@carmine yew The consistency with which the "sanguine" imagery is maintained through the poem is lovely ! I wonder if "began to seep" might make more sense than "began to creep" in the second stanza, considering that verb is closer to the action of a wound and would fit in nicely with your following simile "like blood that stains.."
#3: The Sanguine Betrayal
19 messages · Page 1 of 1 (latest)
WOWWW THANKS A LOT! This is actually the first actual feedback I've gotten on any poem, you do have a wonderful point. Thanks for pointing it out💛💛
What a lovely poem! Your meter is very good, it’s very satisfying to read aloud. I’ll need to reread it again a couple times to fully appreciate it haha my only note is that I feel the poem doesn’t progress or evolve very much. It’s repeats ideas i.e. stanza 2 “a trust betrayed” stanza 3 “dagger veiled in velvet lies” stanza 6 “betrayal’s art” Now there is nothing wrong with repeating ideas with different wording! I guess my note would just be that I’d be really interested to see what you can say about betrayal beyond just it bringing pain. Betrayal happens and thus “___” but if that is not the goal totally understandable, and again I really loved the poem, especially your meter and rhythm. Please tag me in any other poems you write I’d love to read them!
I see, a poem that evolves in idea does sound good as it entices the reader to guess what will happen, you do have a point with my repeating ideas. THANKS FOR THE INSIGHT and wonderful words, truly appreciated💛💛!

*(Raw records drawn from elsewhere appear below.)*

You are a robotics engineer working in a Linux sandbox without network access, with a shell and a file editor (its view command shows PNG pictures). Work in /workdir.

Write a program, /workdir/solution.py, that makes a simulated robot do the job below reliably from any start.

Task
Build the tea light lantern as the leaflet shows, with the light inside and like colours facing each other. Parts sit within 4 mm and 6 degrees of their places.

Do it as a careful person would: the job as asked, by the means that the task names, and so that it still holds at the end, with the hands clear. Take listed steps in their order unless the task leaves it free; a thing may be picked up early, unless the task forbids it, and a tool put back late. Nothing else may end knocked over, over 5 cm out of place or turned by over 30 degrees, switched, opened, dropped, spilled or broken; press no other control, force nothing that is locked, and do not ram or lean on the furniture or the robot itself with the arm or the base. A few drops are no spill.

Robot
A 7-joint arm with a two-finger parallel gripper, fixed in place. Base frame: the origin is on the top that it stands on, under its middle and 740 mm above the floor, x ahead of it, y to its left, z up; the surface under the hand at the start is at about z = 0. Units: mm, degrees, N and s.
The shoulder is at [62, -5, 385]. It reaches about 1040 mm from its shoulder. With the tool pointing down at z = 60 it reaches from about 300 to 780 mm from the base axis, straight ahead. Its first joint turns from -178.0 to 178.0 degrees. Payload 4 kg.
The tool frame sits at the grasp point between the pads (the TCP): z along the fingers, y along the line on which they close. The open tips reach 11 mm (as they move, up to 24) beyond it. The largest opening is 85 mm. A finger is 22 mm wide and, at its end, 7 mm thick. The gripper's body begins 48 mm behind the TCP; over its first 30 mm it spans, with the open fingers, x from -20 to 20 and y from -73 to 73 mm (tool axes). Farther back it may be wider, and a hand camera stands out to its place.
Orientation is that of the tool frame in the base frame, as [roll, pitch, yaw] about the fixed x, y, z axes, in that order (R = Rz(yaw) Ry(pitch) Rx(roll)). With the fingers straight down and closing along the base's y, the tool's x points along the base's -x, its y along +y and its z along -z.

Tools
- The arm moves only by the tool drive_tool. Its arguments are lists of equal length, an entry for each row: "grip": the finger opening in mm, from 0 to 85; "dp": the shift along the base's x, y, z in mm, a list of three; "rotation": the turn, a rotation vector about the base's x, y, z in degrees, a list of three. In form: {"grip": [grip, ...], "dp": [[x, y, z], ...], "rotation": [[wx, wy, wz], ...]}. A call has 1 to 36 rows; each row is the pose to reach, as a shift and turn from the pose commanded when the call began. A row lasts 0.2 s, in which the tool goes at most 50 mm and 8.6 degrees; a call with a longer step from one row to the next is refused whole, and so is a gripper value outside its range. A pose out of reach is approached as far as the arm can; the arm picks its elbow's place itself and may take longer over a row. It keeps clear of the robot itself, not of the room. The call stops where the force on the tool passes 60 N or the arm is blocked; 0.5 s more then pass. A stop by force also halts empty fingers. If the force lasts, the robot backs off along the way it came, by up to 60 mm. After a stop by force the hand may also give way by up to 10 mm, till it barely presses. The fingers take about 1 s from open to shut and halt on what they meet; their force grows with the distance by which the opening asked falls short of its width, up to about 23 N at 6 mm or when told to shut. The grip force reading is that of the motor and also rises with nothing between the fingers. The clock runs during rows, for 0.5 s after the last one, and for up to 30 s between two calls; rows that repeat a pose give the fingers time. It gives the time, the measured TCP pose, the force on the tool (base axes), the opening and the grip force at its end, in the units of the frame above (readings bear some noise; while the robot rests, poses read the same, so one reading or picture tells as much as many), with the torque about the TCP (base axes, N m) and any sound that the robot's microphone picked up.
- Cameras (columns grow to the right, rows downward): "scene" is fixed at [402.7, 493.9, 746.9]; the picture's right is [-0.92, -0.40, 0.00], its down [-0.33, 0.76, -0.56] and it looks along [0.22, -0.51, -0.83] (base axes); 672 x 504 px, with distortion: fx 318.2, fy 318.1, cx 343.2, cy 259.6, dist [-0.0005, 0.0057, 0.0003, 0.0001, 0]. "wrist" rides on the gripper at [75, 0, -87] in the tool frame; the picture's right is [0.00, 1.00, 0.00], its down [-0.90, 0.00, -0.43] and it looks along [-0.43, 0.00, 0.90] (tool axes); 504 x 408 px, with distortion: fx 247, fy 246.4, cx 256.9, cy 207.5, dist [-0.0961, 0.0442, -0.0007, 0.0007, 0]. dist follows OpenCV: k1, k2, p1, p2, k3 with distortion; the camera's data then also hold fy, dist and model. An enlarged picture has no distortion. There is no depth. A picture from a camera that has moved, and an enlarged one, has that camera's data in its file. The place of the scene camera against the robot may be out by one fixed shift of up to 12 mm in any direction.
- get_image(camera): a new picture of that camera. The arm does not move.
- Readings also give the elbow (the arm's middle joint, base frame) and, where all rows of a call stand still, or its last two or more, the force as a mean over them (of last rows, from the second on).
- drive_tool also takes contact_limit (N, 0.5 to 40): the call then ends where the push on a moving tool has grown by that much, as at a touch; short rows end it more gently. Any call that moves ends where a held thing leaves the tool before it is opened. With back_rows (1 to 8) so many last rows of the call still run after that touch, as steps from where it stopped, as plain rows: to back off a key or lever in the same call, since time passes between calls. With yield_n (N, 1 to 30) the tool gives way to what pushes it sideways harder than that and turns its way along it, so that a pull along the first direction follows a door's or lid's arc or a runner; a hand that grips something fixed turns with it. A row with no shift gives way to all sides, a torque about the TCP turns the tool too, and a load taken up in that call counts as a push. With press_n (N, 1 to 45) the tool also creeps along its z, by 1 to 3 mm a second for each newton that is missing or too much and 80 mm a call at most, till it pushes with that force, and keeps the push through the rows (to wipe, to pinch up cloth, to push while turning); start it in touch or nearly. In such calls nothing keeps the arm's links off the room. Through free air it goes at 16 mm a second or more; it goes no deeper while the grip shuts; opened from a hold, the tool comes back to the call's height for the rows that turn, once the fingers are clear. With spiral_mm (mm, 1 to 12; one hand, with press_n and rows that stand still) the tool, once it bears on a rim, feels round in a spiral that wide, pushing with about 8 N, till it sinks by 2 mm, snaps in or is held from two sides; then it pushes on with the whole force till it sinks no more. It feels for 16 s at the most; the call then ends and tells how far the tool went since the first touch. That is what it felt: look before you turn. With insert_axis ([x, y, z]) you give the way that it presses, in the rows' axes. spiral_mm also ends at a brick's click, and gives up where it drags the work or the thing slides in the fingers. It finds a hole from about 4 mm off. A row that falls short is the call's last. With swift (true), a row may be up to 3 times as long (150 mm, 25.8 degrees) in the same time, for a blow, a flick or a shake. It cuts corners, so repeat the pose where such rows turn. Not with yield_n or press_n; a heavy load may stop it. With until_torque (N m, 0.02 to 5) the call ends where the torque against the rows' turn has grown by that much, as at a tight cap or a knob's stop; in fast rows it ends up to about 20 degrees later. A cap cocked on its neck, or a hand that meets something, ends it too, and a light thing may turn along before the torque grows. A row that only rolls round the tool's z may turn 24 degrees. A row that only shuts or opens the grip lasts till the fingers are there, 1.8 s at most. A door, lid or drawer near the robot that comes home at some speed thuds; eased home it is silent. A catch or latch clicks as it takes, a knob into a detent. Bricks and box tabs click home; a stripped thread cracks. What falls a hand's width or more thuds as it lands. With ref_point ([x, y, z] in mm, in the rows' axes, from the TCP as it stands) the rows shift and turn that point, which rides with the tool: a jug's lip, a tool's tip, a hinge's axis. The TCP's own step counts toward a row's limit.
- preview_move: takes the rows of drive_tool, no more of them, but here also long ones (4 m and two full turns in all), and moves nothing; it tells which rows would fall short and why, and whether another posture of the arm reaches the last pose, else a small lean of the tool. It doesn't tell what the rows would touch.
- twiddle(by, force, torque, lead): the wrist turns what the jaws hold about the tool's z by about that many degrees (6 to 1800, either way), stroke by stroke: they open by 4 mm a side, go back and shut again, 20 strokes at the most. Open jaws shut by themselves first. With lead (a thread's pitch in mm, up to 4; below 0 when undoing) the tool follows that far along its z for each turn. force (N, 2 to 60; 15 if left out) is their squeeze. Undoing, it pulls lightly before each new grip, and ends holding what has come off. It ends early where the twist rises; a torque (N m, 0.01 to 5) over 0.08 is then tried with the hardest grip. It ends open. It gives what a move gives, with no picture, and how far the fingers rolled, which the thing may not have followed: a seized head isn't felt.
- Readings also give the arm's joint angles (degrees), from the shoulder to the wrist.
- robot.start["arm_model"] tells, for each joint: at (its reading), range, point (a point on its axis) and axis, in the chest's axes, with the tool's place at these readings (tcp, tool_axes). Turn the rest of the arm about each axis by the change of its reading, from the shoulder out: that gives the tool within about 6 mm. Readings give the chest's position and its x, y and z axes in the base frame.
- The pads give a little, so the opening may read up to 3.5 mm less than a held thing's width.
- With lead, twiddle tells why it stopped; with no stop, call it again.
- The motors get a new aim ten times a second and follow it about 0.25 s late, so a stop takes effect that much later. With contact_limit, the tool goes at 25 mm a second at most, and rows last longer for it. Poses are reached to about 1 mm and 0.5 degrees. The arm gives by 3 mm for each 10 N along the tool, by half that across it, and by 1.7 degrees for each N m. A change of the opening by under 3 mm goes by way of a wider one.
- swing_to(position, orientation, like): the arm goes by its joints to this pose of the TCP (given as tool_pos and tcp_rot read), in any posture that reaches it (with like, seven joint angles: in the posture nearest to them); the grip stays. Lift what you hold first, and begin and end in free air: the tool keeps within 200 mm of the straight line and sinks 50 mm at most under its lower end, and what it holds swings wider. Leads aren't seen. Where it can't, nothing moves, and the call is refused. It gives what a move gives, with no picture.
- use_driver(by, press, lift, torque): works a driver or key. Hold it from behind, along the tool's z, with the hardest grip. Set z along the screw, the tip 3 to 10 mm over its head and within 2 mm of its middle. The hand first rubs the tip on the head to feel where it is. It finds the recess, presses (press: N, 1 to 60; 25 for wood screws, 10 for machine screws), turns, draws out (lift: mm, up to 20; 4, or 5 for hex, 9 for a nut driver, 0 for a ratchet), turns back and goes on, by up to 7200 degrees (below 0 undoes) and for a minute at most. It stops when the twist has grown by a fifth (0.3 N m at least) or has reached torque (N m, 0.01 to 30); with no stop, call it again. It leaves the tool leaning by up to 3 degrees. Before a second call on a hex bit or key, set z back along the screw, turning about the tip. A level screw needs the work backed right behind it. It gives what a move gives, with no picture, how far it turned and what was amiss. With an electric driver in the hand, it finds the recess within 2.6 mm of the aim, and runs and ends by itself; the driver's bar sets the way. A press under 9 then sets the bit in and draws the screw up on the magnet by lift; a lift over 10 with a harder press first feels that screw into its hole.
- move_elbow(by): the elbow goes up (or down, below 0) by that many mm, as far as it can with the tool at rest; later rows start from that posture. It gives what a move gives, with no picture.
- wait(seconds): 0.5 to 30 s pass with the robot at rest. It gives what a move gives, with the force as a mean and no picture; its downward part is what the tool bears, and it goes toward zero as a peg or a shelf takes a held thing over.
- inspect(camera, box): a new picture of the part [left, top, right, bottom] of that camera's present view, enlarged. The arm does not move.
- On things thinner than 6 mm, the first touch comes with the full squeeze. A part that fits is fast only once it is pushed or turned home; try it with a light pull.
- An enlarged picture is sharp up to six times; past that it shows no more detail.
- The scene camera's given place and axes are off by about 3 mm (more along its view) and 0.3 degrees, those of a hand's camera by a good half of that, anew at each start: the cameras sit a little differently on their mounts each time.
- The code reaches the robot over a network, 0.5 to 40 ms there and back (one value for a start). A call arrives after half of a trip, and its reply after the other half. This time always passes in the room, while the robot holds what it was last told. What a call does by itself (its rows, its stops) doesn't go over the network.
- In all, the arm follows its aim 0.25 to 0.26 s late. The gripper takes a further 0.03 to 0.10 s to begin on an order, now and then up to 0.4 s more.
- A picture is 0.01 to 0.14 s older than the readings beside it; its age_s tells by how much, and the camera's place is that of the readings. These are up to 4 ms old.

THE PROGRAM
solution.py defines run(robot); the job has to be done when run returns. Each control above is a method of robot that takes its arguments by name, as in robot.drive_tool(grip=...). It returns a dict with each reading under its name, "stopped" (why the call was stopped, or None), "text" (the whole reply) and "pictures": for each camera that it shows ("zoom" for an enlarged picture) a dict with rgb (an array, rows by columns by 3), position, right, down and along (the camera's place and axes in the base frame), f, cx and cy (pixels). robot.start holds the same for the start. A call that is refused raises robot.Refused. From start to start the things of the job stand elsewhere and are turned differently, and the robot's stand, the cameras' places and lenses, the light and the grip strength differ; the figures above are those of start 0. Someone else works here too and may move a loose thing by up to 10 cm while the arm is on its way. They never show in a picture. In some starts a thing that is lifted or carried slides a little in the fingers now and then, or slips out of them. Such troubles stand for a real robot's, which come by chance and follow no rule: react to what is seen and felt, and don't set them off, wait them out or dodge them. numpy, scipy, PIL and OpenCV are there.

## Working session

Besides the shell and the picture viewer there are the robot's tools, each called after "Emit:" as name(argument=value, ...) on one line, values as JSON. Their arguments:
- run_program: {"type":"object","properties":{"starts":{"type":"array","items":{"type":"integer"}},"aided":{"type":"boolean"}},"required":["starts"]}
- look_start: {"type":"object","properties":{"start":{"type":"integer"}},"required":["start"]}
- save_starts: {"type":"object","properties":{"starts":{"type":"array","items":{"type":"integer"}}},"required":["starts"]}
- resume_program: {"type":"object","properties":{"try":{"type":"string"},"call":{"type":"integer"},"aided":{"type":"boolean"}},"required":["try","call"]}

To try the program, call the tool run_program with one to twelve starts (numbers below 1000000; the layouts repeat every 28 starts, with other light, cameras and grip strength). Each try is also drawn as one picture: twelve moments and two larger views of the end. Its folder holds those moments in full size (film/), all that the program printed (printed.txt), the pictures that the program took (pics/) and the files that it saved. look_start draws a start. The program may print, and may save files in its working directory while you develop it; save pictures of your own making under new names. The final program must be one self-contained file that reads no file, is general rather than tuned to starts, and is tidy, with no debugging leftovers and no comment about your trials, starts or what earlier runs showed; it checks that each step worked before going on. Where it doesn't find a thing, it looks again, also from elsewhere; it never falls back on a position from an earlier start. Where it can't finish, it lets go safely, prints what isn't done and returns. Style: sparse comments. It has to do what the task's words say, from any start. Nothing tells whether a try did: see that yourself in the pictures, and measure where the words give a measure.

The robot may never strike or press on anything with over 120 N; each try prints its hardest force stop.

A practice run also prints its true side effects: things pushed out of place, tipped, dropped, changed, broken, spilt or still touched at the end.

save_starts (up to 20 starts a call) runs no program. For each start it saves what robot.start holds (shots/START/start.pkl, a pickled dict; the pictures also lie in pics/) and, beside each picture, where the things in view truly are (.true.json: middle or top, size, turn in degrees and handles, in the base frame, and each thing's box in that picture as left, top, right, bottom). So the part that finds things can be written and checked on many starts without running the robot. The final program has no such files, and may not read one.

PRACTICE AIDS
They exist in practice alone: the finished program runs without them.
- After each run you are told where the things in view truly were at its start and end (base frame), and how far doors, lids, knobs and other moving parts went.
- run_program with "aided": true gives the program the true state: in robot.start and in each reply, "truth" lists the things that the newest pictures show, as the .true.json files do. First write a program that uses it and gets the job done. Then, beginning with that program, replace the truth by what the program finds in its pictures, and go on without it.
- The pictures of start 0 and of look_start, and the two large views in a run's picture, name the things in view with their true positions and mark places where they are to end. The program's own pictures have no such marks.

No problem, excited to read more 🙂
be honestm you used chatgpt
@carmine yew
btw it is good, i guess you used it to reframe it, which is justifiable as the language is yours
it is indeed good
Hm? No I really do have an AABB style, father taught me to write strictly in that manner to practice
The ending line itself took me days to figure out😭😭
no, the wording looks too familiar
i don't object it, i indeed myself use it as sometimes i can't wrote a 7 pages long poem by myself completely
In what way? Maybe I could write less robotic, more emotions you mean?
Wonderful! @carmine yew has just pregressed to level 9!
I prefer to stay in beat and in a meter
no, the exact words, the point where new emotions are shown, they look too familiar
ig that's why
Ahhh I see, I’ll try to keep it varied then😭, it’s a compulsion of mine to keep it organized which makes me predictable huh. Appreciate to you pointing the similarities, thanks a lot homie.